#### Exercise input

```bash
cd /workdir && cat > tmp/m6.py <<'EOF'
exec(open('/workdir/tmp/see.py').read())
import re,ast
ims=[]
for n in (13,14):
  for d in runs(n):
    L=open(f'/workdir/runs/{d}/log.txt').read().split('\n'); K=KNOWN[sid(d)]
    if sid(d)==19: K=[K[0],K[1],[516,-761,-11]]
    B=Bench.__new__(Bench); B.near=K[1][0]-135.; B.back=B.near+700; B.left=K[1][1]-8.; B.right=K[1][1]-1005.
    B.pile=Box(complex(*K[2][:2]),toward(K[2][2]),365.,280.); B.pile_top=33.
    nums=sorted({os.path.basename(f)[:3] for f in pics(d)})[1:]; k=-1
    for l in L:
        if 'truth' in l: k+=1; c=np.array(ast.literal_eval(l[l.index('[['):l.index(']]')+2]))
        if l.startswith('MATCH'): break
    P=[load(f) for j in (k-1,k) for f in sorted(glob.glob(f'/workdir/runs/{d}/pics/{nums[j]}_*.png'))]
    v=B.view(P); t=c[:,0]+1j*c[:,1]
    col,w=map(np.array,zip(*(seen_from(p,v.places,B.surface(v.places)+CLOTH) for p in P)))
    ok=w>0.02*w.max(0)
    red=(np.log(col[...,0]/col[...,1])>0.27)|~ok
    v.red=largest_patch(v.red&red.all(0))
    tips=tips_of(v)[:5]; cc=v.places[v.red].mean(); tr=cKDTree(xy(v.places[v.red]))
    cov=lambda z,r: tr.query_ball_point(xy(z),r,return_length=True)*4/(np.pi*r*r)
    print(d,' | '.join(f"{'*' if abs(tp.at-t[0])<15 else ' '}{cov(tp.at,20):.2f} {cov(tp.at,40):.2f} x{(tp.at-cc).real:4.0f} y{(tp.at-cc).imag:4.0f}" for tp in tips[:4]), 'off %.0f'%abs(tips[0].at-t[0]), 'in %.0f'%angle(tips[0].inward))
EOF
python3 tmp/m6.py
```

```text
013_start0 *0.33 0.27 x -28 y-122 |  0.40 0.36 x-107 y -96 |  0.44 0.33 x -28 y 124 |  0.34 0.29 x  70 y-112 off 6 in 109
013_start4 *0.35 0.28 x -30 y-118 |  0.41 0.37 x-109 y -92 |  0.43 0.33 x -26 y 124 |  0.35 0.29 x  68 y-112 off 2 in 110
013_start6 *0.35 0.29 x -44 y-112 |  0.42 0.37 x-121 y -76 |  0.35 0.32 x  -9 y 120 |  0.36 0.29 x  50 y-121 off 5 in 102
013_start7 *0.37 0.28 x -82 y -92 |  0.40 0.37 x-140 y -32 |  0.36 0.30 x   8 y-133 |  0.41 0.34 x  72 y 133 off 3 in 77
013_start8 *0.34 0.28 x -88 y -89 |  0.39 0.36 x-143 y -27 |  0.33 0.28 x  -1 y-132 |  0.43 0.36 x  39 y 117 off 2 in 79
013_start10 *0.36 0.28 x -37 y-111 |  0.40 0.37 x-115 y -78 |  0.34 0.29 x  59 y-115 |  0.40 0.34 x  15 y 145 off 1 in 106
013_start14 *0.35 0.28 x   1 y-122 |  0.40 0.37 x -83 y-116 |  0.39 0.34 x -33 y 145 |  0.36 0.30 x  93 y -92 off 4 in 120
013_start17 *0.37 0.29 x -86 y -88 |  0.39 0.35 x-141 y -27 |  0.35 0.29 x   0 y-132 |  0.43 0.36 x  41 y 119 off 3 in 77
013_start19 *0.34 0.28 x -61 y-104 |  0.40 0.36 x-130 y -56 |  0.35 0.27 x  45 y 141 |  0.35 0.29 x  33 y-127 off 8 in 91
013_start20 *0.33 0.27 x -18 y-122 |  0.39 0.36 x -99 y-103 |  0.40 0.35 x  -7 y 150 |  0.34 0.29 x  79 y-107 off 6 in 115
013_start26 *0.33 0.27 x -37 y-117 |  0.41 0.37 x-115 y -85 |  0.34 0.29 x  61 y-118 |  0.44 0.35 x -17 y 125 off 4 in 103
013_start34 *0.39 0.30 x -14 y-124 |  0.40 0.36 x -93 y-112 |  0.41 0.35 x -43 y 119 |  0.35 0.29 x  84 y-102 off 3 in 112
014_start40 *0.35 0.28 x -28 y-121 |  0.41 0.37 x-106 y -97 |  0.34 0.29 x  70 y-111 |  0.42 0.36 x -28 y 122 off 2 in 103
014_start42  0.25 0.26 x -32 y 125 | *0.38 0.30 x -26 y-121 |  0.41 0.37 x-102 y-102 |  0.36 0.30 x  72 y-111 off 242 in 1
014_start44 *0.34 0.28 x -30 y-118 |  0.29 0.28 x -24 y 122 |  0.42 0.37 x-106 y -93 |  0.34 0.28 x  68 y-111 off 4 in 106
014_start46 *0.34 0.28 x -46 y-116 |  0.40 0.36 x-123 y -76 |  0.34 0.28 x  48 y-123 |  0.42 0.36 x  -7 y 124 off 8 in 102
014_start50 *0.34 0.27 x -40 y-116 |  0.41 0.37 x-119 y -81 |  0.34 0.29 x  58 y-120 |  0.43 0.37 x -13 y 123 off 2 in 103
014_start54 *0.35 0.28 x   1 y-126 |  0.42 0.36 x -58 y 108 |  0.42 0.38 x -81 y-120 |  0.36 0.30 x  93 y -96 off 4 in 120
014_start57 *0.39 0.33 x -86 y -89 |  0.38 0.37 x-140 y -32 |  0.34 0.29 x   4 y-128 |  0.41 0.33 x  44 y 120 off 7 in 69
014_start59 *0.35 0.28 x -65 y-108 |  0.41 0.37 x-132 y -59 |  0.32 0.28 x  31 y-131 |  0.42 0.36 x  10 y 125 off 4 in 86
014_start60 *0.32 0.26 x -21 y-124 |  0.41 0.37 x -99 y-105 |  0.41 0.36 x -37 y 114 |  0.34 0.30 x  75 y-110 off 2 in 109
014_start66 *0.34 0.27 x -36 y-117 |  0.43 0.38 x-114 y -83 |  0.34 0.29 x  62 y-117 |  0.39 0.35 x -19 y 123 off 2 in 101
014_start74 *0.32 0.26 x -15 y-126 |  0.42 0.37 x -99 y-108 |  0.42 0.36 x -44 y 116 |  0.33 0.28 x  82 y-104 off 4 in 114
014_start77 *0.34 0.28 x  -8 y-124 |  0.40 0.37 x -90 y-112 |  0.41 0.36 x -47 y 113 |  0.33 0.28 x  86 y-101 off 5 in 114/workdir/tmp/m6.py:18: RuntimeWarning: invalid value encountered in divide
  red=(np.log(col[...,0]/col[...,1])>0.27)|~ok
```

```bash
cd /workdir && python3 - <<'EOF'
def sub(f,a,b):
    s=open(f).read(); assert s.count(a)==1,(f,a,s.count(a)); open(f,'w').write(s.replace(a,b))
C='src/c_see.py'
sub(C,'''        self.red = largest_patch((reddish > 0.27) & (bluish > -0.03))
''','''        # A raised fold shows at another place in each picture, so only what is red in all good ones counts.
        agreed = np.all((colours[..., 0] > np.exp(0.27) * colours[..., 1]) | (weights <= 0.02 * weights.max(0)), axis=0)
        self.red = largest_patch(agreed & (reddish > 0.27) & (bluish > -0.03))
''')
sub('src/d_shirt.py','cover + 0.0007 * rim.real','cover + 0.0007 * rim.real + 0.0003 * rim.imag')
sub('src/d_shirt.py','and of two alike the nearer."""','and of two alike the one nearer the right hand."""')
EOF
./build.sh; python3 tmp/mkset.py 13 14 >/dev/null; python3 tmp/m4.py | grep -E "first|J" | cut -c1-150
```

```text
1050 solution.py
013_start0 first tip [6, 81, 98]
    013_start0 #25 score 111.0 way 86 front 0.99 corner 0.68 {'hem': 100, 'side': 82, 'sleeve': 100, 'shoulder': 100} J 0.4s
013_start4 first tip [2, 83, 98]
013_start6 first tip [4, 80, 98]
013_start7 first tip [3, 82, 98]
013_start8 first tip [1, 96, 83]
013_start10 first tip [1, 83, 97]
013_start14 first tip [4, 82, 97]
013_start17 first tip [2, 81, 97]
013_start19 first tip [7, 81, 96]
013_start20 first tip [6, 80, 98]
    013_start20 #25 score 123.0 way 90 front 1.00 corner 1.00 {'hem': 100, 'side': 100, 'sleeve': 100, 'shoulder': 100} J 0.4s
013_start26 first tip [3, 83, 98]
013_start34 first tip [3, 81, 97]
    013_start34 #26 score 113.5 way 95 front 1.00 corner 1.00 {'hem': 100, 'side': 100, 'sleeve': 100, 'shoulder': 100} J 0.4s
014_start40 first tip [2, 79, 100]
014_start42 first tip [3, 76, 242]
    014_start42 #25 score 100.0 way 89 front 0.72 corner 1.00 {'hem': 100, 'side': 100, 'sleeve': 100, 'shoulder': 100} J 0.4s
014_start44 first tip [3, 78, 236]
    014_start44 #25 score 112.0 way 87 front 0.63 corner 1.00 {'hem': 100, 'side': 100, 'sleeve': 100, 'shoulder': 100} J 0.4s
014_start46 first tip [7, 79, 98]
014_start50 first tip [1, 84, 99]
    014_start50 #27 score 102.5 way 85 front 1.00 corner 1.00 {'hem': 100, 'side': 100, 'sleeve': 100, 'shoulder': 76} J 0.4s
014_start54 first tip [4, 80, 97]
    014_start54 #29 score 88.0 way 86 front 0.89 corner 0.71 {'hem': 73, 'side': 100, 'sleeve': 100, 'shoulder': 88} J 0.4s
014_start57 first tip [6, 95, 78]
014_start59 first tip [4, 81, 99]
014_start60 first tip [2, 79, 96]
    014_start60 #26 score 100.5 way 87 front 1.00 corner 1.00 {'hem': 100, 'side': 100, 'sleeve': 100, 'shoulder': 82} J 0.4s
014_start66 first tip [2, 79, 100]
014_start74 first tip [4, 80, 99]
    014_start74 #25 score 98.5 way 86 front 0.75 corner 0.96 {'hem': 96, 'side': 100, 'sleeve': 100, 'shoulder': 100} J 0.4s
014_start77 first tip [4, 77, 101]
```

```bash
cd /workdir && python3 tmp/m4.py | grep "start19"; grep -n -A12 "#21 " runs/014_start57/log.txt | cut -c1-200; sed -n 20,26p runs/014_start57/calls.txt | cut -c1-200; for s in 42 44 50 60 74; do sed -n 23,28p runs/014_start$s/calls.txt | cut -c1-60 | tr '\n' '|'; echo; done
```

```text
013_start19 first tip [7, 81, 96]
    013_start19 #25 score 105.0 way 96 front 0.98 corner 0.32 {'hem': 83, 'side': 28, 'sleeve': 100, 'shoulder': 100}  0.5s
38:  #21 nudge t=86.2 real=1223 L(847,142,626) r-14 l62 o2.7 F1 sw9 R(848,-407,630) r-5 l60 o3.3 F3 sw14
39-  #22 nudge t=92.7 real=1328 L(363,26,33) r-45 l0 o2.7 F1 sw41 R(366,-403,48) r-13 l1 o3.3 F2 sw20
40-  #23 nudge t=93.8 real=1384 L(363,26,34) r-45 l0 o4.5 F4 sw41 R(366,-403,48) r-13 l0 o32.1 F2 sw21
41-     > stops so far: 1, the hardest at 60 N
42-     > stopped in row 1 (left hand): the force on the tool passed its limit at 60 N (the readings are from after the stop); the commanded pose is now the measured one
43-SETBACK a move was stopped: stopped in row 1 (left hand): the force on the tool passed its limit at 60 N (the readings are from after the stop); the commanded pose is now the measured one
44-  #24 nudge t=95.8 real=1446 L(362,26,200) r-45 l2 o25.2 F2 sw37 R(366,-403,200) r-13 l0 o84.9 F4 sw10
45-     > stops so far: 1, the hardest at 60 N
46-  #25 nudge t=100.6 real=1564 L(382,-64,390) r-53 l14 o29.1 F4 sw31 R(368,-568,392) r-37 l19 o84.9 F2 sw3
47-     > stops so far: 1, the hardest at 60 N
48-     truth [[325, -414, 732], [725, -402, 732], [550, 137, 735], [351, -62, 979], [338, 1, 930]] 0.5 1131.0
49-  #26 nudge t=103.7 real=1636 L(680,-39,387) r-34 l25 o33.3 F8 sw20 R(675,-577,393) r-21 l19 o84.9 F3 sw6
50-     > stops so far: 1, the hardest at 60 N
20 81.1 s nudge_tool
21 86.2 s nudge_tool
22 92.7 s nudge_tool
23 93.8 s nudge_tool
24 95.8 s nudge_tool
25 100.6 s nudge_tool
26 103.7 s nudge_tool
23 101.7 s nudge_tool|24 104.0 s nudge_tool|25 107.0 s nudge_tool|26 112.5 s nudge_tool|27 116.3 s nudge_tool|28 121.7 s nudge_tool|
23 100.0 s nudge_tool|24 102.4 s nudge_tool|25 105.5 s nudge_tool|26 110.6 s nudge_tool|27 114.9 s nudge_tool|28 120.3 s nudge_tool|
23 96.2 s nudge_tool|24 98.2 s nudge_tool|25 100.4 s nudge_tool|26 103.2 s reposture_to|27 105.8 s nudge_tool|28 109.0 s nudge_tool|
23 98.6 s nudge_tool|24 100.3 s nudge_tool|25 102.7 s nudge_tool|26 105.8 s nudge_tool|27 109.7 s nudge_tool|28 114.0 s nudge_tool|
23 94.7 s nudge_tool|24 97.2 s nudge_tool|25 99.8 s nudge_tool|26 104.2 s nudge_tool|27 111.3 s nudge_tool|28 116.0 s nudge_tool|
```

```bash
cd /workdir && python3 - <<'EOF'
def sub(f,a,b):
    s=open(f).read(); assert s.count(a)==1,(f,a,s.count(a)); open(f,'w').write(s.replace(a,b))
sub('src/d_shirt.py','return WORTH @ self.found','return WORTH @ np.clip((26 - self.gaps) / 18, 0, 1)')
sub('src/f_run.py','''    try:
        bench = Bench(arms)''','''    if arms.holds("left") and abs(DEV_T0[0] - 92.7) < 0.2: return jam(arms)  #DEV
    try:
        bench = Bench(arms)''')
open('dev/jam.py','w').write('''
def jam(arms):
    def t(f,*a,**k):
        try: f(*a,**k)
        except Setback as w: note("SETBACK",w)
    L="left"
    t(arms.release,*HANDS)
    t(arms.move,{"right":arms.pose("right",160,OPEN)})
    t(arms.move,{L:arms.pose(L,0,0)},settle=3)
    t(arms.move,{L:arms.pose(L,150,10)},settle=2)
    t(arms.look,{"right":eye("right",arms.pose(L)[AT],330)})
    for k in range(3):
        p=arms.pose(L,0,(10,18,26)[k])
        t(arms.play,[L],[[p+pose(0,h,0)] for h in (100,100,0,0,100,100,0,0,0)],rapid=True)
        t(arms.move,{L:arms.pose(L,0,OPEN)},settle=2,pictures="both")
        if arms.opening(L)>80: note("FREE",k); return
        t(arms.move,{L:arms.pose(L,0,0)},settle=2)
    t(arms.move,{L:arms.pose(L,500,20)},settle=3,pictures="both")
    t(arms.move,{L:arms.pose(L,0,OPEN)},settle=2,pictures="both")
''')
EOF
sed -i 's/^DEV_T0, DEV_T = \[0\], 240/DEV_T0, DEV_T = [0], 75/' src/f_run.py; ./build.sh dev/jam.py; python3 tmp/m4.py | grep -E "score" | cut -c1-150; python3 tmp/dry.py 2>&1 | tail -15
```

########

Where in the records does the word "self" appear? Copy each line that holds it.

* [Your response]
sub(C,'''        self.red = largest_patch((reddish > 0.27) & (bluish > -0.03))
        self.red = largest_patch(agreed & (reddish > 0.27) & (bluish > -0.03))
sub('src/d_shirt.py','return WORTH @ self.found','return WORTH @ np.clip((26 - self.gaps) / 18, 0, 1)')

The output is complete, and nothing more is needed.